It’s never easy when a James Bond actor decides to bow out and give up the mantle, or rather the suit and the Walther PPK, to another thespian. No Time to Die marked Daniel Craig’s final performance as the legendary 007, though the manner in which he retired has since been a subject of much debate and controversy among fans.
As you’ll already know, the closing moments of the film involved an injured Bond making his way out of Safin’s base. The sinister villain, portrayed by Rami Malek, ambushes our hero and injects him with Heracles, a bioweapon that’s bonded to the DNA of a target, making it lethal for their relatives to make contact with them. Realizing that he can’t live with Madeleine and his daughter, Bond climbs the bunker and surrenders to his death as ballistic missiles bombard the complex.

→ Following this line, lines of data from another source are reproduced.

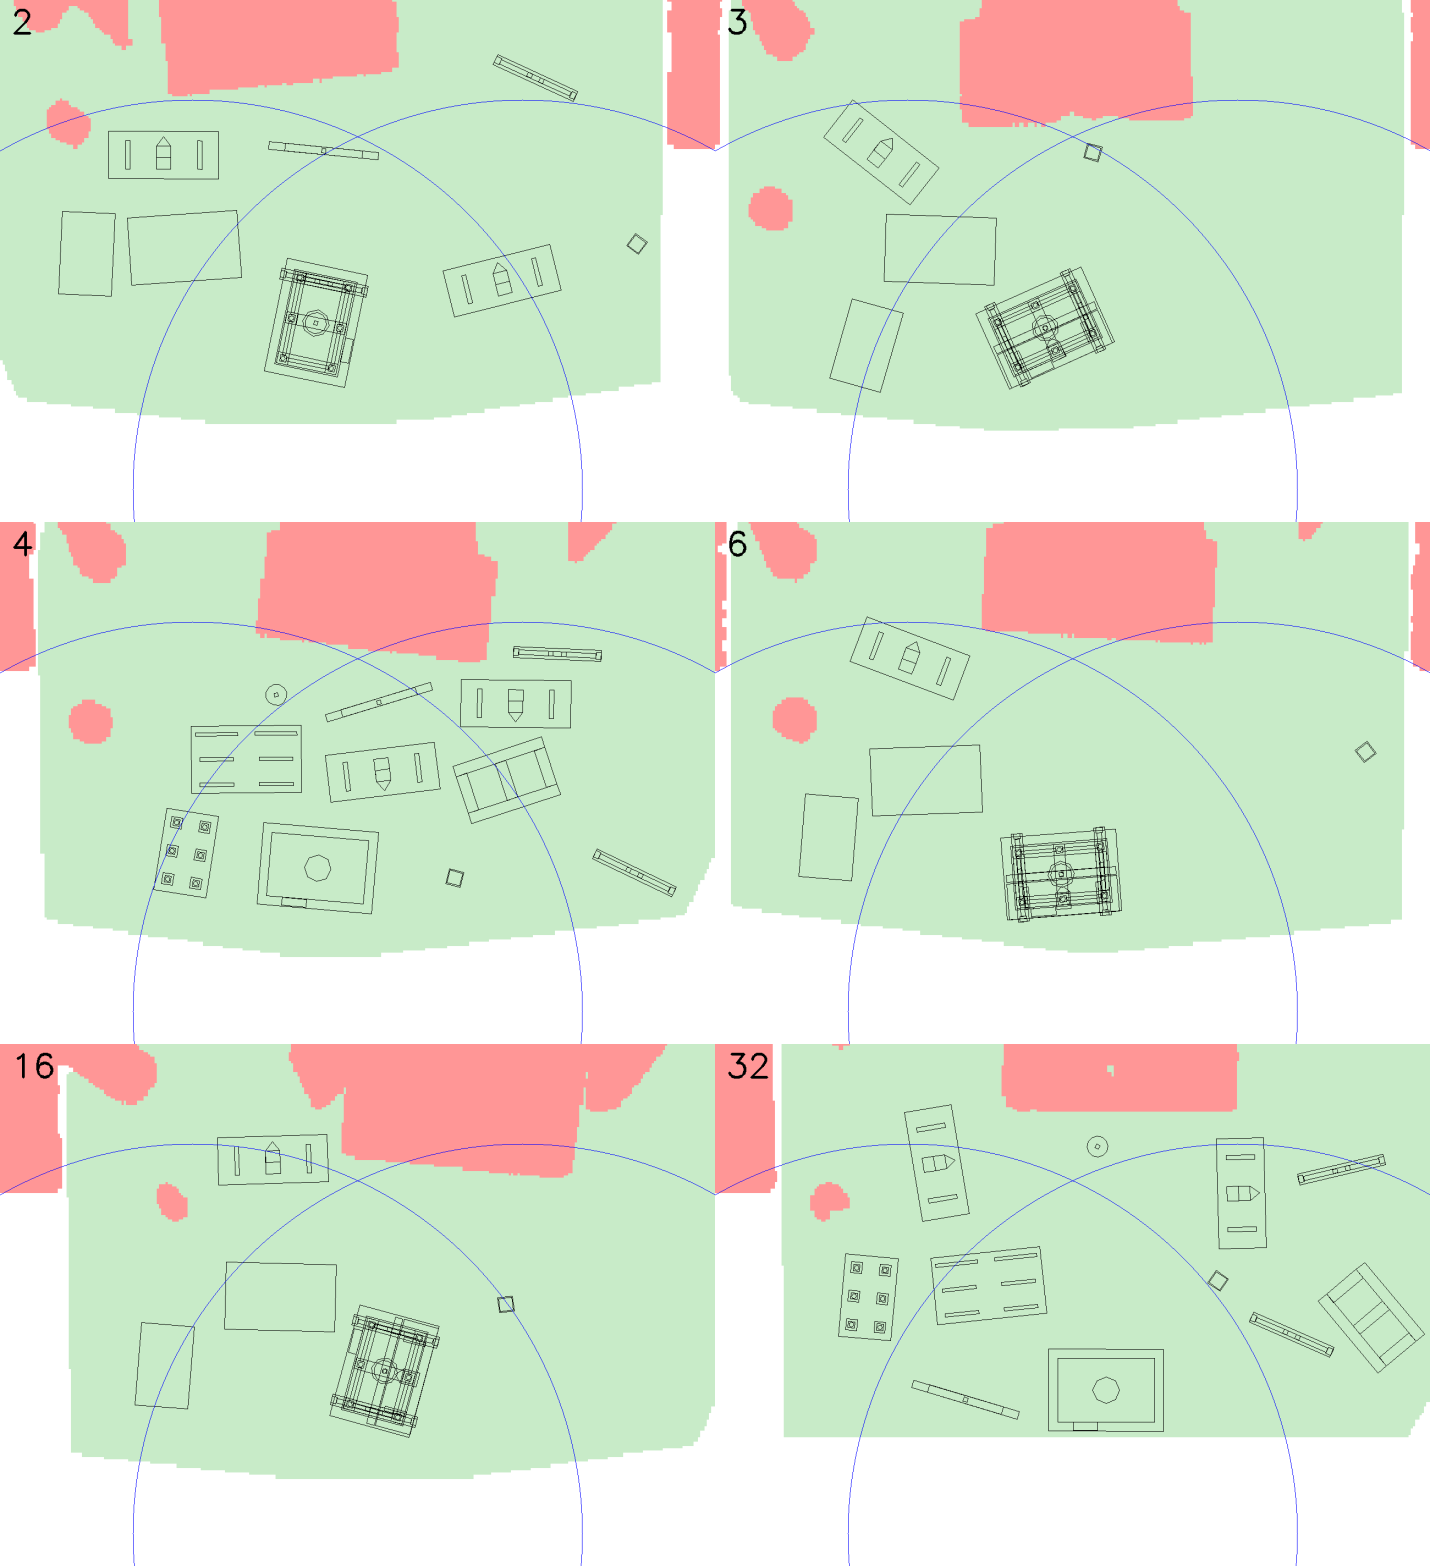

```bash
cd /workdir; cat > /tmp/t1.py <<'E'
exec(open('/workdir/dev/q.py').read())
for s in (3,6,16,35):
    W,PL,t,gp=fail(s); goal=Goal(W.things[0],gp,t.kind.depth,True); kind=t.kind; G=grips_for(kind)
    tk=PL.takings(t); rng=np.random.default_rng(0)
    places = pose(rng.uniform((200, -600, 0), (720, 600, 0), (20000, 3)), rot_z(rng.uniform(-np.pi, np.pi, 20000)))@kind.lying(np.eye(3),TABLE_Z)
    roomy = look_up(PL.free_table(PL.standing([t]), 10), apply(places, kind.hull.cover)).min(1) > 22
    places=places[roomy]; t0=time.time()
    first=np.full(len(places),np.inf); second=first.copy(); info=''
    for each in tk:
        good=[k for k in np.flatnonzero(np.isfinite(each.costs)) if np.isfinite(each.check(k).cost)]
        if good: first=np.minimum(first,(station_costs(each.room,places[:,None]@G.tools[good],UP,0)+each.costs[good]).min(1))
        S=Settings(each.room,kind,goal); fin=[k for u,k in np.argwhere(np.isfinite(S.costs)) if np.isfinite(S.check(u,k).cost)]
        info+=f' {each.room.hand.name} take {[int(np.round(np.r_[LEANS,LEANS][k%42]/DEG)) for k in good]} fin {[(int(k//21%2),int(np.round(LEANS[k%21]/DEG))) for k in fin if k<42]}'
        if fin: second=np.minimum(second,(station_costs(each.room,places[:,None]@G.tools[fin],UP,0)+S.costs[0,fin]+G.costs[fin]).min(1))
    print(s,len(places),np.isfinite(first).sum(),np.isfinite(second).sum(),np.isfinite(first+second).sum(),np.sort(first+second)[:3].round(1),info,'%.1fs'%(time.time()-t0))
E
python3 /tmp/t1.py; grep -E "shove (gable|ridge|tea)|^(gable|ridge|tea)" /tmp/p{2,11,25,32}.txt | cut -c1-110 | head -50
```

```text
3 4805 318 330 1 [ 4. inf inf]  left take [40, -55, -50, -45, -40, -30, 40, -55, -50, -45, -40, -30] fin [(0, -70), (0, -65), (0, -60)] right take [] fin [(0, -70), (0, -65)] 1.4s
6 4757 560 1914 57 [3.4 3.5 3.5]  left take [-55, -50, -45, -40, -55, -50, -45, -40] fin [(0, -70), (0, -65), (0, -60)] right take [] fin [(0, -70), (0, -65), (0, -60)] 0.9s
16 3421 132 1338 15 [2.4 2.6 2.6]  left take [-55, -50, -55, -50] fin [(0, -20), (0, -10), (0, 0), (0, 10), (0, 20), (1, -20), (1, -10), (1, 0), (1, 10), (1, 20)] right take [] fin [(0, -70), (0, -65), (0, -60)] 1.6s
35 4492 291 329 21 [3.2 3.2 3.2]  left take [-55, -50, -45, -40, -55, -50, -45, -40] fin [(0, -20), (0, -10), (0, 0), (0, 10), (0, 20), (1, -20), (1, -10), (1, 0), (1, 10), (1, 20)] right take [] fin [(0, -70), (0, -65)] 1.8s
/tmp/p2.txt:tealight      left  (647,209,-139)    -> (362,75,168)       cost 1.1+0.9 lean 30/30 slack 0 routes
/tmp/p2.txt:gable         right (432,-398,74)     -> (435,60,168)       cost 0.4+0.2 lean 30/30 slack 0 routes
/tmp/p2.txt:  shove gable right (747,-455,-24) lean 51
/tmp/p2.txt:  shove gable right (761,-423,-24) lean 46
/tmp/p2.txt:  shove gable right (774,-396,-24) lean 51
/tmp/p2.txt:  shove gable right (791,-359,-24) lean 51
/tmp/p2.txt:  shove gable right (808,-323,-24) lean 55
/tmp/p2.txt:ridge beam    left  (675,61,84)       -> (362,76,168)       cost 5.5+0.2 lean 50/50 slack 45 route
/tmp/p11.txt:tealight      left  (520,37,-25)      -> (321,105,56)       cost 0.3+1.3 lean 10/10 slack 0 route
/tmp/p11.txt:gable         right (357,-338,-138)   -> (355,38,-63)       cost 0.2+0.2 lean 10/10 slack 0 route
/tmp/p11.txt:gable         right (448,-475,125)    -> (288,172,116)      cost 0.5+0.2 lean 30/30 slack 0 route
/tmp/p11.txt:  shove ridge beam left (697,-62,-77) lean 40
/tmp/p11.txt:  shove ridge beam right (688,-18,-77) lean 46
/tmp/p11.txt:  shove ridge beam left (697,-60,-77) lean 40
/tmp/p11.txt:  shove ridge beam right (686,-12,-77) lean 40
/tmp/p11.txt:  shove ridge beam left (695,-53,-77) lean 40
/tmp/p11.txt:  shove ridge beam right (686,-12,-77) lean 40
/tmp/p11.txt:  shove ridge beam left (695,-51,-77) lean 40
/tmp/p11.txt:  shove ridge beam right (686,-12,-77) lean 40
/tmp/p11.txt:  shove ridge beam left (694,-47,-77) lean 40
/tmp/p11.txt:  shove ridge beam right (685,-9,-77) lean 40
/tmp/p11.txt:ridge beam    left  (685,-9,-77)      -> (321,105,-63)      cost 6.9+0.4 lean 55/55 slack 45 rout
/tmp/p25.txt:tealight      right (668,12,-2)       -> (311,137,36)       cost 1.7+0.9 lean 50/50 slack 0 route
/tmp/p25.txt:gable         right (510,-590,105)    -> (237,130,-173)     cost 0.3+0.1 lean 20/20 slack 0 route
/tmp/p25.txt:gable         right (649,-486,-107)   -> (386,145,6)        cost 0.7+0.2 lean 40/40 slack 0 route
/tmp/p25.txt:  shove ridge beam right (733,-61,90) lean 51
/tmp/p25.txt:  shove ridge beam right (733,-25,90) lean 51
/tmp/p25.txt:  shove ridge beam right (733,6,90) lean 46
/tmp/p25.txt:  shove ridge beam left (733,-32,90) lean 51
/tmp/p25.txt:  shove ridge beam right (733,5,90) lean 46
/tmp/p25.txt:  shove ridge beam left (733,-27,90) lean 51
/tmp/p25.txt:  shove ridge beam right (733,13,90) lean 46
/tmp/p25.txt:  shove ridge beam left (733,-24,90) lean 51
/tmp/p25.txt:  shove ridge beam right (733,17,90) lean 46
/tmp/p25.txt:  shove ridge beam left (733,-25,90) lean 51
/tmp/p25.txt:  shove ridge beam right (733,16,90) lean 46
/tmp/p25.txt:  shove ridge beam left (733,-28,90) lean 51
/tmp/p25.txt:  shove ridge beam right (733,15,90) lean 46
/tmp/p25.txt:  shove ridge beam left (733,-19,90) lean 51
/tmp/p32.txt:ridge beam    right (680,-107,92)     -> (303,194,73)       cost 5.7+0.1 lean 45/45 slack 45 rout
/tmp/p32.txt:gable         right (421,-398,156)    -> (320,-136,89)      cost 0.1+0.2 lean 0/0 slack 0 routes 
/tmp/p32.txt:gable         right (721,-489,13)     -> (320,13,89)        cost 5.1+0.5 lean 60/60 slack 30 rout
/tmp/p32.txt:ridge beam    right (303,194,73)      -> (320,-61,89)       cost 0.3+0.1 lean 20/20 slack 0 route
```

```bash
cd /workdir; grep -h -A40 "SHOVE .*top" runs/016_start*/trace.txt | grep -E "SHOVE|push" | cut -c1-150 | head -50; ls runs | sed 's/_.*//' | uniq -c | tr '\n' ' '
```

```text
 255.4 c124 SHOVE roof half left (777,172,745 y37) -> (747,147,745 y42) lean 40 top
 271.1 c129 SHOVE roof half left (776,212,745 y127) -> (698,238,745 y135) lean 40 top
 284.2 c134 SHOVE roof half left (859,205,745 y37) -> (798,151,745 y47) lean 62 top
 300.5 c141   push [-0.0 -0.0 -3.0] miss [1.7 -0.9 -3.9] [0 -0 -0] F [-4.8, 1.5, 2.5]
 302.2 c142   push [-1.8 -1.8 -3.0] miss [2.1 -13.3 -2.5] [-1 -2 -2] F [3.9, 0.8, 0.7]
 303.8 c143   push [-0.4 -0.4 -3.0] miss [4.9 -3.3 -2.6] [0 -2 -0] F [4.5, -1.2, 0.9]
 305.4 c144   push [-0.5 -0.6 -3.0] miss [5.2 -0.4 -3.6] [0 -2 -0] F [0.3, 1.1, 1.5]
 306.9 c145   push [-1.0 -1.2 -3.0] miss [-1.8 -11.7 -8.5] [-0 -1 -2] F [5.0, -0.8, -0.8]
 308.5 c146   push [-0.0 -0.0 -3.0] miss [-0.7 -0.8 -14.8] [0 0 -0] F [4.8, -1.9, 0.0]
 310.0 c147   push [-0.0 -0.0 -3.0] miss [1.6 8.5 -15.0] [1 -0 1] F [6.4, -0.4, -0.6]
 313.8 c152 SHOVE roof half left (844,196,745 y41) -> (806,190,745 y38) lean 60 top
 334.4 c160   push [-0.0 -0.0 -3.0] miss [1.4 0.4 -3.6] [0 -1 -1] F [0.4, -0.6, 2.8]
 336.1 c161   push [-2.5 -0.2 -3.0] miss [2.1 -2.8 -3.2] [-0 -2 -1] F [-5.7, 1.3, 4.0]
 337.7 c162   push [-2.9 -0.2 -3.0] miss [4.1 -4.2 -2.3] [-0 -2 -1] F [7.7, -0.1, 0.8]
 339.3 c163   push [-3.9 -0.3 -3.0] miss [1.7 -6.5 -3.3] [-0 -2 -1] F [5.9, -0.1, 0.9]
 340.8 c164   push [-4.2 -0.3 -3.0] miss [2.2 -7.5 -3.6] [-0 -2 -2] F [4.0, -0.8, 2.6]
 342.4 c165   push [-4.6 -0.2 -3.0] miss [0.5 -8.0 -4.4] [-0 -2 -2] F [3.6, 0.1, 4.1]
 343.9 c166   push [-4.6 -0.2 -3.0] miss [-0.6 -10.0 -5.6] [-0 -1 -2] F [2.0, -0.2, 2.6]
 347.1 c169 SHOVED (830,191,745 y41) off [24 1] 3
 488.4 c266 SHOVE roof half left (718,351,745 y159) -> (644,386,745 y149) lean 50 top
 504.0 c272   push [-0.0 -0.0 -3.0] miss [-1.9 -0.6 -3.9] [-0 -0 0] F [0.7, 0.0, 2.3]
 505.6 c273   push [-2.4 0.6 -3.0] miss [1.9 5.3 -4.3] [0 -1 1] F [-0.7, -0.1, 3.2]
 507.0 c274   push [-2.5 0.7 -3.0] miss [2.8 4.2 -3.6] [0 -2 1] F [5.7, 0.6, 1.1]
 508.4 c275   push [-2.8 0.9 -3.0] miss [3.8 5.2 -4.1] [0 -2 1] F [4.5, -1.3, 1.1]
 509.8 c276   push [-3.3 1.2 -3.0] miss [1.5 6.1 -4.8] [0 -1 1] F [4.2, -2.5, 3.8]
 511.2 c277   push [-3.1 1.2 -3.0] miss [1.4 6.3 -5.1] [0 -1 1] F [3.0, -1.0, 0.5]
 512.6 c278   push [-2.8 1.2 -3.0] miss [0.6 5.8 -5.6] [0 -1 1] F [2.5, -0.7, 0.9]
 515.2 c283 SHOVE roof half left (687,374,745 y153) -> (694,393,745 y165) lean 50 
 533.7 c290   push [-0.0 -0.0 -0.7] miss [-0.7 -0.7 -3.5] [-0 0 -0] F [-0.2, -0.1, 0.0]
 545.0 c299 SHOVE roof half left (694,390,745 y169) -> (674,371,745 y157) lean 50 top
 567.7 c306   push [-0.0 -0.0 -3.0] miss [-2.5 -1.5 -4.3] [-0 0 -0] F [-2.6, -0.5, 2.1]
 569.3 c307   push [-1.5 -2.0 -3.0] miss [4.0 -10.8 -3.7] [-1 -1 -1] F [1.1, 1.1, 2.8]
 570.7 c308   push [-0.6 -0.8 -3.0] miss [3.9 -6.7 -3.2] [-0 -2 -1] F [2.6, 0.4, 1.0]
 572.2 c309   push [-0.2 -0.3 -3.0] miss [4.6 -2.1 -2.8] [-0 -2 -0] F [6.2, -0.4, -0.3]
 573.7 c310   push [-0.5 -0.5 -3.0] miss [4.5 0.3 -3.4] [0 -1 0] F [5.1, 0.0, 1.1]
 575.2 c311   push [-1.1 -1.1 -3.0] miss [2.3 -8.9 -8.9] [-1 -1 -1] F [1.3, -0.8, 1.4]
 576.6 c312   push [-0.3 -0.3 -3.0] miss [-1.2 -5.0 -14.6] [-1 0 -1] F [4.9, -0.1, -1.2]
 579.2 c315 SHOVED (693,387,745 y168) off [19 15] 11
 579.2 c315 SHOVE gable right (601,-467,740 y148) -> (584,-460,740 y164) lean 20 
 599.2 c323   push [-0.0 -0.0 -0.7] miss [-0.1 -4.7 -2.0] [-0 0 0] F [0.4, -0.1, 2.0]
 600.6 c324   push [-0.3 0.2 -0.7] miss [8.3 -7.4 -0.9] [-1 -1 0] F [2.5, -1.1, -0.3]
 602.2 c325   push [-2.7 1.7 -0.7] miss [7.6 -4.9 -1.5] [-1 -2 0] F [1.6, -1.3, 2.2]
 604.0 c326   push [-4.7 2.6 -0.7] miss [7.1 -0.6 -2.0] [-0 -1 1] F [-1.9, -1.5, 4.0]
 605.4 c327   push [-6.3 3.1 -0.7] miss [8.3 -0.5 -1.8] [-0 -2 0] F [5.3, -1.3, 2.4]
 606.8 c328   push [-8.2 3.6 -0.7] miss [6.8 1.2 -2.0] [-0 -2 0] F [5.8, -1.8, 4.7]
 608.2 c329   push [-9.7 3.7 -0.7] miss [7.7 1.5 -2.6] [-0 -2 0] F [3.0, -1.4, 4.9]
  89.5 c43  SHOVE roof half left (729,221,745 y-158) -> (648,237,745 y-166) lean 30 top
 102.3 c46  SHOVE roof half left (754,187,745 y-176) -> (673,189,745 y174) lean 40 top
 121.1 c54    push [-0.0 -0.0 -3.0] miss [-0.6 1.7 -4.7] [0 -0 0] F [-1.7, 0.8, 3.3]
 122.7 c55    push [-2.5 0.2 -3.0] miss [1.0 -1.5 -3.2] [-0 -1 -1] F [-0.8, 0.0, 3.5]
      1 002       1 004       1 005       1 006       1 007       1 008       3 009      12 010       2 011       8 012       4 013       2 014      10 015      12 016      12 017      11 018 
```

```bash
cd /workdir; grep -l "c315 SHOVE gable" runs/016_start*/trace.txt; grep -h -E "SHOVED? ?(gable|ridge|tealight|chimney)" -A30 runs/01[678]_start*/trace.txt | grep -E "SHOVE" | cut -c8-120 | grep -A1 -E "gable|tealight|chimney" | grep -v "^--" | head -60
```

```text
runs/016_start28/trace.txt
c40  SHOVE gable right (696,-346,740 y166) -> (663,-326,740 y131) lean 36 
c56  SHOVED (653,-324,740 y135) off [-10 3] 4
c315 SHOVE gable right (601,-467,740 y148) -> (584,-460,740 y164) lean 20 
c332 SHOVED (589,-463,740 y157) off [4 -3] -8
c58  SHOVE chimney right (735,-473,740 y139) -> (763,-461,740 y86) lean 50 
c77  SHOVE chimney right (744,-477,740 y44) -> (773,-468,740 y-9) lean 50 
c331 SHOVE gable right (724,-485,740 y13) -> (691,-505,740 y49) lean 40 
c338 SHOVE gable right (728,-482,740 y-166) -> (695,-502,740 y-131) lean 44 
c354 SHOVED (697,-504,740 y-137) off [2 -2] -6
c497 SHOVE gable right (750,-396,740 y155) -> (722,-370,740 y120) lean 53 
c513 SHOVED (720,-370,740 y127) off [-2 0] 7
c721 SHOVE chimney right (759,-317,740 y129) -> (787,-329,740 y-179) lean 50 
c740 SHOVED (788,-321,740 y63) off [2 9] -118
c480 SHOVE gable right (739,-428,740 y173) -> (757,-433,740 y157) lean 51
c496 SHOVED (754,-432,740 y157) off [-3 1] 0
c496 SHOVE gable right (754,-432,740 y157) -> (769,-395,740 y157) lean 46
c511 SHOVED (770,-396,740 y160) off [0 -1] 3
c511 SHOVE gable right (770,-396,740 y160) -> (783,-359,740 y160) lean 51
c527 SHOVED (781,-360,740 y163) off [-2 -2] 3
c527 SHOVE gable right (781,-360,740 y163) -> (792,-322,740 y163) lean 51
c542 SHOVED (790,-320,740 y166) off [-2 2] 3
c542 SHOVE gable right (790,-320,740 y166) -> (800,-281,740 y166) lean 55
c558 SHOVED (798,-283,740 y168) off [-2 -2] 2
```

In more ways than one, No Time to Die served as the ultimate swansong to Craig’s version of the suave secret agent, which is why it becomes crystal clear upon a rewatch that the writers were planning to kill off the protagonist from the get-go. Though apparently, the manner of that death was up to debate, and a number of alternatives were seriously discussed.
In a new interview with Variety, director Cary Joji Fukunaga details some of the alternate ways No Time to Die‘s ending could’ve panned out. In the filmmaker’s own words:
“How he meets his end wasn’t decided yet. It was just the fact that he would, so the question then became how to do it. There were many iterations. A bullet, like an anonymous bullet, I remember that one. But it just seemed like a conventional weapons death didn’t seem appropriate. Given how much he had been able to escape from everything else, the fact that it would just be a bullet that always had your name on it from the beginning, as a sort of the thematic element seemed, while realistic, for Bond it had to be something even beyond that — like the impossible, impossible situation.”
The filmmakers ultimately decided to send James Bond out in a poetic way, rather than an intimate scenario involving an individual or a bullet, which in hindsight, actually serves the emotional weight of the sequence in a much more profound way.